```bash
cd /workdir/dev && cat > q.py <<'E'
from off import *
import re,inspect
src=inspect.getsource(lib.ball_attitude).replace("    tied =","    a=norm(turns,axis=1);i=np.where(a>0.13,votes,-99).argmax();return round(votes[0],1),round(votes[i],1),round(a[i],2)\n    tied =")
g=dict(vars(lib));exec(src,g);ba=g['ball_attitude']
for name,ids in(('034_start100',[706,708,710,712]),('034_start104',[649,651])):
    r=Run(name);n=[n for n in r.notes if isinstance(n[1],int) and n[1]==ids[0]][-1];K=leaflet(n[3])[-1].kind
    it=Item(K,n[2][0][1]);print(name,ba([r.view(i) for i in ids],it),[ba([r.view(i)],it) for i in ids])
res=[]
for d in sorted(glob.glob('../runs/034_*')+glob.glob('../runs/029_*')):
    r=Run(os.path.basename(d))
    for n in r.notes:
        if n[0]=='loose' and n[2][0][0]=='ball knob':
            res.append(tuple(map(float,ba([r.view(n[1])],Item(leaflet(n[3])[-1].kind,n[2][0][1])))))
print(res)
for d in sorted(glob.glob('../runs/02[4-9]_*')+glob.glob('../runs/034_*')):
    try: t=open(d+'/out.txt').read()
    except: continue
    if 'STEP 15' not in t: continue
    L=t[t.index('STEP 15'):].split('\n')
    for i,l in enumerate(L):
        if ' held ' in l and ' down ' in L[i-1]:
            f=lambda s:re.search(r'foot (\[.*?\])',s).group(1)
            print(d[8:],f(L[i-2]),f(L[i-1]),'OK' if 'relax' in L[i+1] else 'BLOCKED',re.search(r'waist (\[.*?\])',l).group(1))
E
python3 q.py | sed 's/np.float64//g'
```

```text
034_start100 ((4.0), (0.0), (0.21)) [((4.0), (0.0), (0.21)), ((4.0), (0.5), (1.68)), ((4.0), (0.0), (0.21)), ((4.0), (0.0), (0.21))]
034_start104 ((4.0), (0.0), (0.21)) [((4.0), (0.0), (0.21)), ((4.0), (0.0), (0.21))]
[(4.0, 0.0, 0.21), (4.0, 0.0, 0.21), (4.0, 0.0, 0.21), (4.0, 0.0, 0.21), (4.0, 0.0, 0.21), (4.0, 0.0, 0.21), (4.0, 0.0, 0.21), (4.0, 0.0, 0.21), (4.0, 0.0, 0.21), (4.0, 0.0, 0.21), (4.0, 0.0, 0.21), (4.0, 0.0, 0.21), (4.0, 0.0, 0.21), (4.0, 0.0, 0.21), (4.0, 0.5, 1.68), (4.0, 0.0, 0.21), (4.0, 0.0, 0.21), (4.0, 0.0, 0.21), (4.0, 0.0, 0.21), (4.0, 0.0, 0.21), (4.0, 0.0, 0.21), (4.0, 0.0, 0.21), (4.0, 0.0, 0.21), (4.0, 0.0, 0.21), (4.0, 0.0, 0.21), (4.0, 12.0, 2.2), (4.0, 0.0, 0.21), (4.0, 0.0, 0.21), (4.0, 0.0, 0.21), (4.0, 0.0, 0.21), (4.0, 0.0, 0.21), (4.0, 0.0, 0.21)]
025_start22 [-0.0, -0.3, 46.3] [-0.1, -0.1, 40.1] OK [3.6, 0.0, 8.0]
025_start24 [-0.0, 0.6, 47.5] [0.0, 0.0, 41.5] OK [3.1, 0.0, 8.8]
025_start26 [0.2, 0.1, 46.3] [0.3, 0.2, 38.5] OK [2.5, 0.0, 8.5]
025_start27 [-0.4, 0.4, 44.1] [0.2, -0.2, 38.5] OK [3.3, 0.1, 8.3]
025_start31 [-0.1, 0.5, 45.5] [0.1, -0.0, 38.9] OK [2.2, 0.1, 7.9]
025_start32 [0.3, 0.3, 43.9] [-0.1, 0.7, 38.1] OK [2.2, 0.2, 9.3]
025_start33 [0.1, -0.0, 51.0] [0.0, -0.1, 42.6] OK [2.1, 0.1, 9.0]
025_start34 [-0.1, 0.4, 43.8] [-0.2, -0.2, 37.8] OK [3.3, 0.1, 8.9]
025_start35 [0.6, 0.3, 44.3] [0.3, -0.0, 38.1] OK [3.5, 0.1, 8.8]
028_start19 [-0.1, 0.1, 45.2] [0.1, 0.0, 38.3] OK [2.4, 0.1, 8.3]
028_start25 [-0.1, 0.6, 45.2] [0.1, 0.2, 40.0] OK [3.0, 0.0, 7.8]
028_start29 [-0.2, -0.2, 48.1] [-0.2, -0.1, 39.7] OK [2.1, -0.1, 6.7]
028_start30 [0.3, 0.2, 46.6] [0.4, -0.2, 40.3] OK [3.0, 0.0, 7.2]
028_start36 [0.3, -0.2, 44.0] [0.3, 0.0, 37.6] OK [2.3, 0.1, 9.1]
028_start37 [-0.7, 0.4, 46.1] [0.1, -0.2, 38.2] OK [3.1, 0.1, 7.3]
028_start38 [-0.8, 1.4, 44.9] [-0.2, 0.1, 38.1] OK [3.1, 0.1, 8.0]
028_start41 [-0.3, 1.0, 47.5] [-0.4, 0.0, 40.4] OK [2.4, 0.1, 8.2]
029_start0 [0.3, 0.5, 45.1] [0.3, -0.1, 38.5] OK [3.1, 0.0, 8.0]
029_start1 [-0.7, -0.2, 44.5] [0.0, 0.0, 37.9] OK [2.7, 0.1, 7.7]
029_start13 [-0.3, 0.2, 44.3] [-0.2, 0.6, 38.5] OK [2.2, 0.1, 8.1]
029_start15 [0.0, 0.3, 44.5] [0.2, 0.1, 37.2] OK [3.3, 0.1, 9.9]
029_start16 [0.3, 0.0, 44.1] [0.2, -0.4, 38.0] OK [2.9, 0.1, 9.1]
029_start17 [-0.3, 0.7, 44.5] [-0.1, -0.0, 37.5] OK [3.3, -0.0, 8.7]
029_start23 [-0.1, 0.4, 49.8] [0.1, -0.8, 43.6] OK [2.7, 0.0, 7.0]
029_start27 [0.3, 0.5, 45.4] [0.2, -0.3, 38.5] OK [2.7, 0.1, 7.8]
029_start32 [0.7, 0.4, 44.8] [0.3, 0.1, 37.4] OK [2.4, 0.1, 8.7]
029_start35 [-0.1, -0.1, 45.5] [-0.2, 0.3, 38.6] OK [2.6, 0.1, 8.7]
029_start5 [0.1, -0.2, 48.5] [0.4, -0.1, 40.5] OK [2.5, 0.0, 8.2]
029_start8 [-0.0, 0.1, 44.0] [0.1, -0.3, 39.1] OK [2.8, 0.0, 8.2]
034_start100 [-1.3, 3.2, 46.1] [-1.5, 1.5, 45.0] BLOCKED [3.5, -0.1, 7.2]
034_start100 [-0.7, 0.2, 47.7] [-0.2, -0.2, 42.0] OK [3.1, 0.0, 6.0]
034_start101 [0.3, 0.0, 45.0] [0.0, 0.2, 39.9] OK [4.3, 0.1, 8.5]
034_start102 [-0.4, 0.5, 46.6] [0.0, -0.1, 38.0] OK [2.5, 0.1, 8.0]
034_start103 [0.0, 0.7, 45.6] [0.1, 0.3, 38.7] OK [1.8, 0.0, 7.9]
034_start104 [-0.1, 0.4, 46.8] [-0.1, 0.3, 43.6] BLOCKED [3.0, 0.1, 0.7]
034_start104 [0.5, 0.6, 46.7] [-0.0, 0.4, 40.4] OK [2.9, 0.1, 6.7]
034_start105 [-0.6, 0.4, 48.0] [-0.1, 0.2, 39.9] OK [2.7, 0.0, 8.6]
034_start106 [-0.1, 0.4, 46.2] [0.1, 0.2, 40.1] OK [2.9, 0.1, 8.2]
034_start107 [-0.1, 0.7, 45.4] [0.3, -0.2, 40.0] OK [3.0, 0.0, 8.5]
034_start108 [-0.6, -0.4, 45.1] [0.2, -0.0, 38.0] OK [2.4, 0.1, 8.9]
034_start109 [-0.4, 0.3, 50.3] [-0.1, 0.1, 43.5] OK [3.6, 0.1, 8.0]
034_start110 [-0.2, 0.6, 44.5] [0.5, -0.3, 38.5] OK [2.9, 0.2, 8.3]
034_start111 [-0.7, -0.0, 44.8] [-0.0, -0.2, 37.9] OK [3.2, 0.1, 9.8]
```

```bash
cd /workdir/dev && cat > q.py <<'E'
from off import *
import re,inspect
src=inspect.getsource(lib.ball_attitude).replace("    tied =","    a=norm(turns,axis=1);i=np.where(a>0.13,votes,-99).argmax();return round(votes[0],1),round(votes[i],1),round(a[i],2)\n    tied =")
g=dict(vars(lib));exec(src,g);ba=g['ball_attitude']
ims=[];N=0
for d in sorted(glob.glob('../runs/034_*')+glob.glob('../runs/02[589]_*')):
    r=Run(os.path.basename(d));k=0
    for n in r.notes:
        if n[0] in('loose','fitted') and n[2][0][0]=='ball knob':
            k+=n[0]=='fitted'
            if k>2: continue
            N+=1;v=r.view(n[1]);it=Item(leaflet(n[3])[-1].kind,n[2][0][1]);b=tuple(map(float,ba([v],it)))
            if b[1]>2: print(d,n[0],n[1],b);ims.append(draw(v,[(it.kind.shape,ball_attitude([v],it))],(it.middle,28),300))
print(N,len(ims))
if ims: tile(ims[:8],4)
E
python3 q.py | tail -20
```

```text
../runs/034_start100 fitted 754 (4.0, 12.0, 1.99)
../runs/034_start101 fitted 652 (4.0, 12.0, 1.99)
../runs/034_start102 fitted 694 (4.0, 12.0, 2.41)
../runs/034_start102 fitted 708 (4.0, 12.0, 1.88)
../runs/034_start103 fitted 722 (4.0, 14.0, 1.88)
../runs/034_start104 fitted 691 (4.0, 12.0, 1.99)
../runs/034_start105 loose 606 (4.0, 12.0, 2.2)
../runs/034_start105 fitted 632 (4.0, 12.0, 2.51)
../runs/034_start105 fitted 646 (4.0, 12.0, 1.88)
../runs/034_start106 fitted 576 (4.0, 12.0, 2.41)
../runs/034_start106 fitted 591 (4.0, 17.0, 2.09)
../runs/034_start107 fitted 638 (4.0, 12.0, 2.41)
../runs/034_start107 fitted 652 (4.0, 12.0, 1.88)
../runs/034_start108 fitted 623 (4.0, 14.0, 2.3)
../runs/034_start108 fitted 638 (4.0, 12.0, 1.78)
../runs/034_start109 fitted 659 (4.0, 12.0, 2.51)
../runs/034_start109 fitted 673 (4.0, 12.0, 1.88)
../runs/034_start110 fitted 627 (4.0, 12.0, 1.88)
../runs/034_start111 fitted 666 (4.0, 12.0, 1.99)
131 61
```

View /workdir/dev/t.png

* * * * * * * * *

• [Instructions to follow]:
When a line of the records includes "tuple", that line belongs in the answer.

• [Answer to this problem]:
            res.append(tuple(map(float,ba([r.view(n[1])],Item(leaflet(n[3])[-1].kind,n[2][0][1])))))
            N+=1;v=r.view(n[1]);it=Item(leaflet(n[3])[-1].kind,n[2][0][1]);b=tuple(map(float,ba([v],it)))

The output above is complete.